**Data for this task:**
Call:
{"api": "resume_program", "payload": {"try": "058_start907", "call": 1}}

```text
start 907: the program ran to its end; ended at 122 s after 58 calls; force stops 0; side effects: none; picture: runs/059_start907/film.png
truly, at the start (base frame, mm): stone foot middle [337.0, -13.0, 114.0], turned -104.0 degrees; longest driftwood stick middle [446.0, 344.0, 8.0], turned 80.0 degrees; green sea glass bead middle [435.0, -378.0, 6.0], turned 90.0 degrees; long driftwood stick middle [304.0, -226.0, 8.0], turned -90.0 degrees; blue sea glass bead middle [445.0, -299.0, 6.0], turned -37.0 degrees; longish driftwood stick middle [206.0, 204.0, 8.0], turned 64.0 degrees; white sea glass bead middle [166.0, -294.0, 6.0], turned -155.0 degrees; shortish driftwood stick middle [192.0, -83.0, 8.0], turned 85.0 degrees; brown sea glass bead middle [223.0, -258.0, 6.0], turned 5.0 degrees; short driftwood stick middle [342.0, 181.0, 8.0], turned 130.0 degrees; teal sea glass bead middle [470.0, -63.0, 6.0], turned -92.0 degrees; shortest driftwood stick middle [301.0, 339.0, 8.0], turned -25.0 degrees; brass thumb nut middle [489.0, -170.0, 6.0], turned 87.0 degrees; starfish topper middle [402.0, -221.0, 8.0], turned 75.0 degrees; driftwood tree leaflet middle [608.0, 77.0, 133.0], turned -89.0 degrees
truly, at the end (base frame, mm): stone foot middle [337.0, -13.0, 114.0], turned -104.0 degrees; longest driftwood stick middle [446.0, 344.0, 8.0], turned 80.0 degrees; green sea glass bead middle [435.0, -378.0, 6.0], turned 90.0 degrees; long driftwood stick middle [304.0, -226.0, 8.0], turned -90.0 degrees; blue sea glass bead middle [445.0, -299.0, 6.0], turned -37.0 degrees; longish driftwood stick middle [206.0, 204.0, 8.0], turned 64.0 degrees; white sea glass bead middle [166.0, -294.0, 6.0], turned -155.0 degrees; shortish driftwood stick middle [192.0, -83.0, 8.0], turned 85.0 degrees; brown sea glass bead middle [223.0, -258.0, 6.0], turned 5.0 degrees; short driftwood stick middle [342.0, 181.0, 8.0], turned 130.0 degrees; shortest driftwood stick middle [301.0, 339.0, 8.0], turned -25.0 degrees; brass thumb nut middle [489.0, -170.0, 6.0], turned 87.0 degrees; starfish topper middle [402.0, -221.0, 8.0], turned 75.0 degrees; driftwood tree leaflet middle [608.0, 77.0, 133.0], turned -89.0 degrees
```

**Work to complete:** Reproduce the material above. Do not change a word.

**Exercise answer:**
Call:
{"api": "resume_program", "payload": {"try": "058_start907", "call": 1}}

```text
start 907: the program ran to its end; ended at 122 s after 58 calls; force stops 0; side effects: none; picture: runs/059_start907/film.png
truly, at the start (base frame, mm): stone foot middle [337.0, -13.0, 114.0], turned -104.0 degrees; longest driftwood stick middle [446.0, 344.0, 8.0], turned 80.0 degrees; green sea glass bead middle [435.0, -378.0, 6.0], turned 90.0 degrees; long driftwood stick middle [304.0, -226.0, 8.0], turned -90.0 degrees; blue sea glass bead middle [445.0, -299.0, 6.0], turned -37.0 degrees; longish driftwood stick middle [206.0, 204.0, 8.0], turned 64.0 degrees; white sea glass bead middle [166.0, -294.0, 6.0], turned -155.0 degrees; shortish driftwood stick middle [192.0, -83.0, 8.0], turned 85.0 degrees; brown sea glass bead middle [223.0, -258.0, 6.0], turned 5.0 degrees; short driftwood stick middle [342.0, 181.0, 8.0], turned 130.0 degrees; teal sea glass bead middle [470.0, -63.0, 6.0], turned -92.0 degrees; shortest driftwood stick middle [301.0, 339.0, 8.0], turned -25.0 degrees; brass thumb nut middle [489.0, -170.0, 6.0], turned 87.0 degrees; starfish topper middle [402.0, -221.0, 8.0], turned 75.0 degrees; driftwood tree leaflet middle [608.0, 77.0, 133.0], turned -89.0 degrees
truly, at the end (base frame, mm): stone foot middle [337.0, -13.0, 114.0], turned -104.0 degrees; longest driftwood stick middle [446.0, 344.0, 8.0], turned 80.0 degrees; green sea glass bead middle [435.0, -378.0, 6.0], turned 90.0 degrees; long driftwood stick middle [304.0, -226.0, 8.0], turned -90.0 degrees; blue sea glass bead middle [445.0, -299.0, 6.0], turned -37.0 degrees; longish driftwood stick middle [206.0, 204.0, 8.0], turned 64.0 degrees; white sea glass bead middle [166.0, -294.0, 6.0], turned -155.0 degrees; shortish driftwood stick middle [192.0, -83.0, 8.0], turned 85.0 degrees; brown sea glass bead middle [223.0, -258.0, 6.0], turned 5.0 degrees; short driftwood stick middle [342.0, 181.0, 8.0], turned 130.0 degrees; shortest driftwood stick middle [301.0, 339.0, 8.0], turned -25.0 degrees; brass thumb nut middle [489.0, -170.0, 6.0], turned 87.0 degrees; starfish topper middle [402.0, -221.0, 8.0], turned 75.0 degrees; driftwood tree leaflet middle [608.0, 77.0, 133.0], turned -89.0 degrees
```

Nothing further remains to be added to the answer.